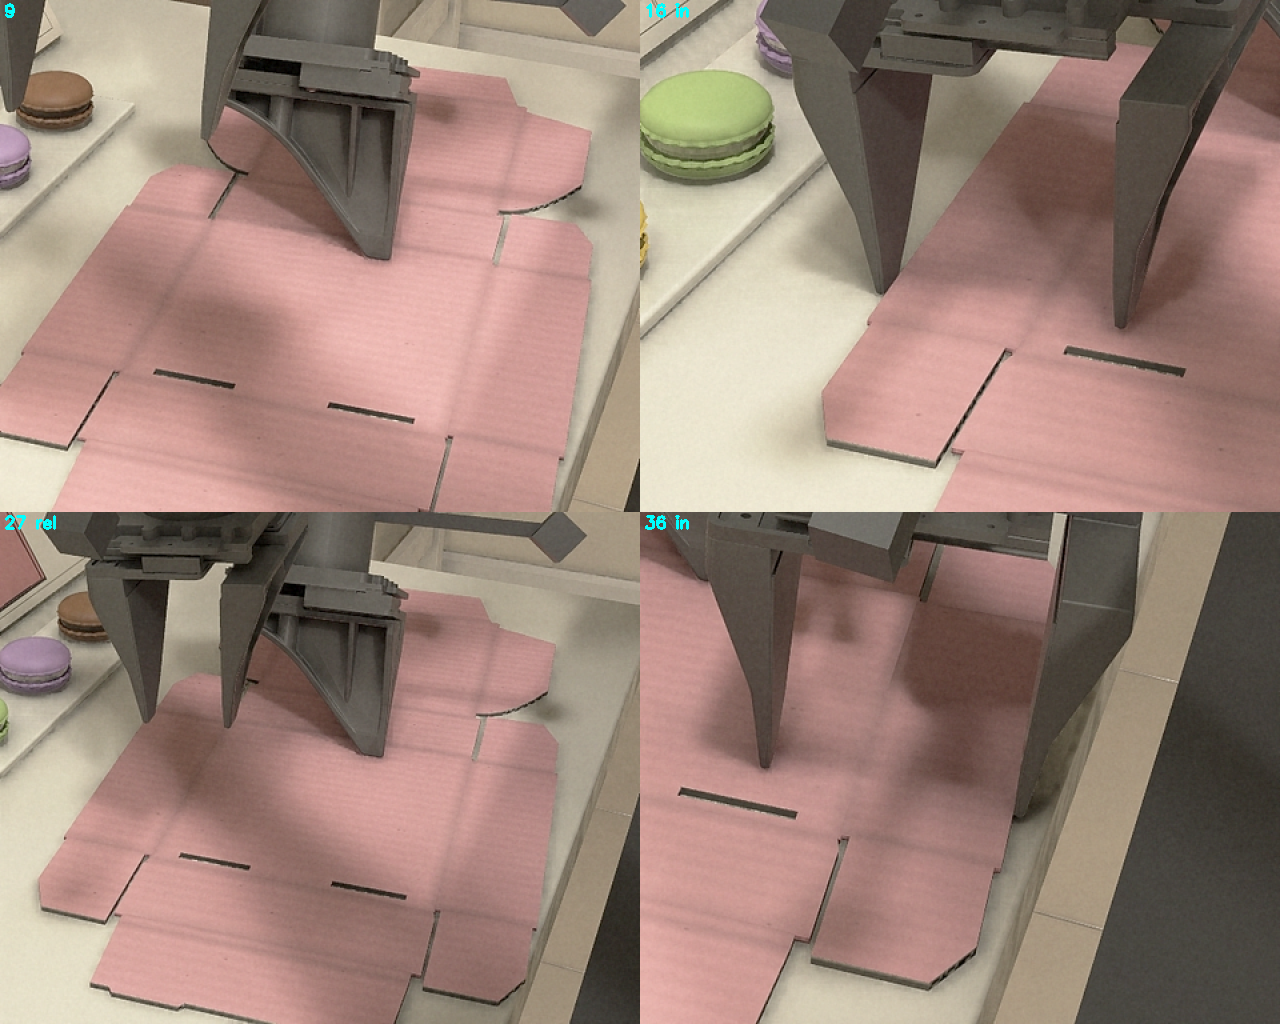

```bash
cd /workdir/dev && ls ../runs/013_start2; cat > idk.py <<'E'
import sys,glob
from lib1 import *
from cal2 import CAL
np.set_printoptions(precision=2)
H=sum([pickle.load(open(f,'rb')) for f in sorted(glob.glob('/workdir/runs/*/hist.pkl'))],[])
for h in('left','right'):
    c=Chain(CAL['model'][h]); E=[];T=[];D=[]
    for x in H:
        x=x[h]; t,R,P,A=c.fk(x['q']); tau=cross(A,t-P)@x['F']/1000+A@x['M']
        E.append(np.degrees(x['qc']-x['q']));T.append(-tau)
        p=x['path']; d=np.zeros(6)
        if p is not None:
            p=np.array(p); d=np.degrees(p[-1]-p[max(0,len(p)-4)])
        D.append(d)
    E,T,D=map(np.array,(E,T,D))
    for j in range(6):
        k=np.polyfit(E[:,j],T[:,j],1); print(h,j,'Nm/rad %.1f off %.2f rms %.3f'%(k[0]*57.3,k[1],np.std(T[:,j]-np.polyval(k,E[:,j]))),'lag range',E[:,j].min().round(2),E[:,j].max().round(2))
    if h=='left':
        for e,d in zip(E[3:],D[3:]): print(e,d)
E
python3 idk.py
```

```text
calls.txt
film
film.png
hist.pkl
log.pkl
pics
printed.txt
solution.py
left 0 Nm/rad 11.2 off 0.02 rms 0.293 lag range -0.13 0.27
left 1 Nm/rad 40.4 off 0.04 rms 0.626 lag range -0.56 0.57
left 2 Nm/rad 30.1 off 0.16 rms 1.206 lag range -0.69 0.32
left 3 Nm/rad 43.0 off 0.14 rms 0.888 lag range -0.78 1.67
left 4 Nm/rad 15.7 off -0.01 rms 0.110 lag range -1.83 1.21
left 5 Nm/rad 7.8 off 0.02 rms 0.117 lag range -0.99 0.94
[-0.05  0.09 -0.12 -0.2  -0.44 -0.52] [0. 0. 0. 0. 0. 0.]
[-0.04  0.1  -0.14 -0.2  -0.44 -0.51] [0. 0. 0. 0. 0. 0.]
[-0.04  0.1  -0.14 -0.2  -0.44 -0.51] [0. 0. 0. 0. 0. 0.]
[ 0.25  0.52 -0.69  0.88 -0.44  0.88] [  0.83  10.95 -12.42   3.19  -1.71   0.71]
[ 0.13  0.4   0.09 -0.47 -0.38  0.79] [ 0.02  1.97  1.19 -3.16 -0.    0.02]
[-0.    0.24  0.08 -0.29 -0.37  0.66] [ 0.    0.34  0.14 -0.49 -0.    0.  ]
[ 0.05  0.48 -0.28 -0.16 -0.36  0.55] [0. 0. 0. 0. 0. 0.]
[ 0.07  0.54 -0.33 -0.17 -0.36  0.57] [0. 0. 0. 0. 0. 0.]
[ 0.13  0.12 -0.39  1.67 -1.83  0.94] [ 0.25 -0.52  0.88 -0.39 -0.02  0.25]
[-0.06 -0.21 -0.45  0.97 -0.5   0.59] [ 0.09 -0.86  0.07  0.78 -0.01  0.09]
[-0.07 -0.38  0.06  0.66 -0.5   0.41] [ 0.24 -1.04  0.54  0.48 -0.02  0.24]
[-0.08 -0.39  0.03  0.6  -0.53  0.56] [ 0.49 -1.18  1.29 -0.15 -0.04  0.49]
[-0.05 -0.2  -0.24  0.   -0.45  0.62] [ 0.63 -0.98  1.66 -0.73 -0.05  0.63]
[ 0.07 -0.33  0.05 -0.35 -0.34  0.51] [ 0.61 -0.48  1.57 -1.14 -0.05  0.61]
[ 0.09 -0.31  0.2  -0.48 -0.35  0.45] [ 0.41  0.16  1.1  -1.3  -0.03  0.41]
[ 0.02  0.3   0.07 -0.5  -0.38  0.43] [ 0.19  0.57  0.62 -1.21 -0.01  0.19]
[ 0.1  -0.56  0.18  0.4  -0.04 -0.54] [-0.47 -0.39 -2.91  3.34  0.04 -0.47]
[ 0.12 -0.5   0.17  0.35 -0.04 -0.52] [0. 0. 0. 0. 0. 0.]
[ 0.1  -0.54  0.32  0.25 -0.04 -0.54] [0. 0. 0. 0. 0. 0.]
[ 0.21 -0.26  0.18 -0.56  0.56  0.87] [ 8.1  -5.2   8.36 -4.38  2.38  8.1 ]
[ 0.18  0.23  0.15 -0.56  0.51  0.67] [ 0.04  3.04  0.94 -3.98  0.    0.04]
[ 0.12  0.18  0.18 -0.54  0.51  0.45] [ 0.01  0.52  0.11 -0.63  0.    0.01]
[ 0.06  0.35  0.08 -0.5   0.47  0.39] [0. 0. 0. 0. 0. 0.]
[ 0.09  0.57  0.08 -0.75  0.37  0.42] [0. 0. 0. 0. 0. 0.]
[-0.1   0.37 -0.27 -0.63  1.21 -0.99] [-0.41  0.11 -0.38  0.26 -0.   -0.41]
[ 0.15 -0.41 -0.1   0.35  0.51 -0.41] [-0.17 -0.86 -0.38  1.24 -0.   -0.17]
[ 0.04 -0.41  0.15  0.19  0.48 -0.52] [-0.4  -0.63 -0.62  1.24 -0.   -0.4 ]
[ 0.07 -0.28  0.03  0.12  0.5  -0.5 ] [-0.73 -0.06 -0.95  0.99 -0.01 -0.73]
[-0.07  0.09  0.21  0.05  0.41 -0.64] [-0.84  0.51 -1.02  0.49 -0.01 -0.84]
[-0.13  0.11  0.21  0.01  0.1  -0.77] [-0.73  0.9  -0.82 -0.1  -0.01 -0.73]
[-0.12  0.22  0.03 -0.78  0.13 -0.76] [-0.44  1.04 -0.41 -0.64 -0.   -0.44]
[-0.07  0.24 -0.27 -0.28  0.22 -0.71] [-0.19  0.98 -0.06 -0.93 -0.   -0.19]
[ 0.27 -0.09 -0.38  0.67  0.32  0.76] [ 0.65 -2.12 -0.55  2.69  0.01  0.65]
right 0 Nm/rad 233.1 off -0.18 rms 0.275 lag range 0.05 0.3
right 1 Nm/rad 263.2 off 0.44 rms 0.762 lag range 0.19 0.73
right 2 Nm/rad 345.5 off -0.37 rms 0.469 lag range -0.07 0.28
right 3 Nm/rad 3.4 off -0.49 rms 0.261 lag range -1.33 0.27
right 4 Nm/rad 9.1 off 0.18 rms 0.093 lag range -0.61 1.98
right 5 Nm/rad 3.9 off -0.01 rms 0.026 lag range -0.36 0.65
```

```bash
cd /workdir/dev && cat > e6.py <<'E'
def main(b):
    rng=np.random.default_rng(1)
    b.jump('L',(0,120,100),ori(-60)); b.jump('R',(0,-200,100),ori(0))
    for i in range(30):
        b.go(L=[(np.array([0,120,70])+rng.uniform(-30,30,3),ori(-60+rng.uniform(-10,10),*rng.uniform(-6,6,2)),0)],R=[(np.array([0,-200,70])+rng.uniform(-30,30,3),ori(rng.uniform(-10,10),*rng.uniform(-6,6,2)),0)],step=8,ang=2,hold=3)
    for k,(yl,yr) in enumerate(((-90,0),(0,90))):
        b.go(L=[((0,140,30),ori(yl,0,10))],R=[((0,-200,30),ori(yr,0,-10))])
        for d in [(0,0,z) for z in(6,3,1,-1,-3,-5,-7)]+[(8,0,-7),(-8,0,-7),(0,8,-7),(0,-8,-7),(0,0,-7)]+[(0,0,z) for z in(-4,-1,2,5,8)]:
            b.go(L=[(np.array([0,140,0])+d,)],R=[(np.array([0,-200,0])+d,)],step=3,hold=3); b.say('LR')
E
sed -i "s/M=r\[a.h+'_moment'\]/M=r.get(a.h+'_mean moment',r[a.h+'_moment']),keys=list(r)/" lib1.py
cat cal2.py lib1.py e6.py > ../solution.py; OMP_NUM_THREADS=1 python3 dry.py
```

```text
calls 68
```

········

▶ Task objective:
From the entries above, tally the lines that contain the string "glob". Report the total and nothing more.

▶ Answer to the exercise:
2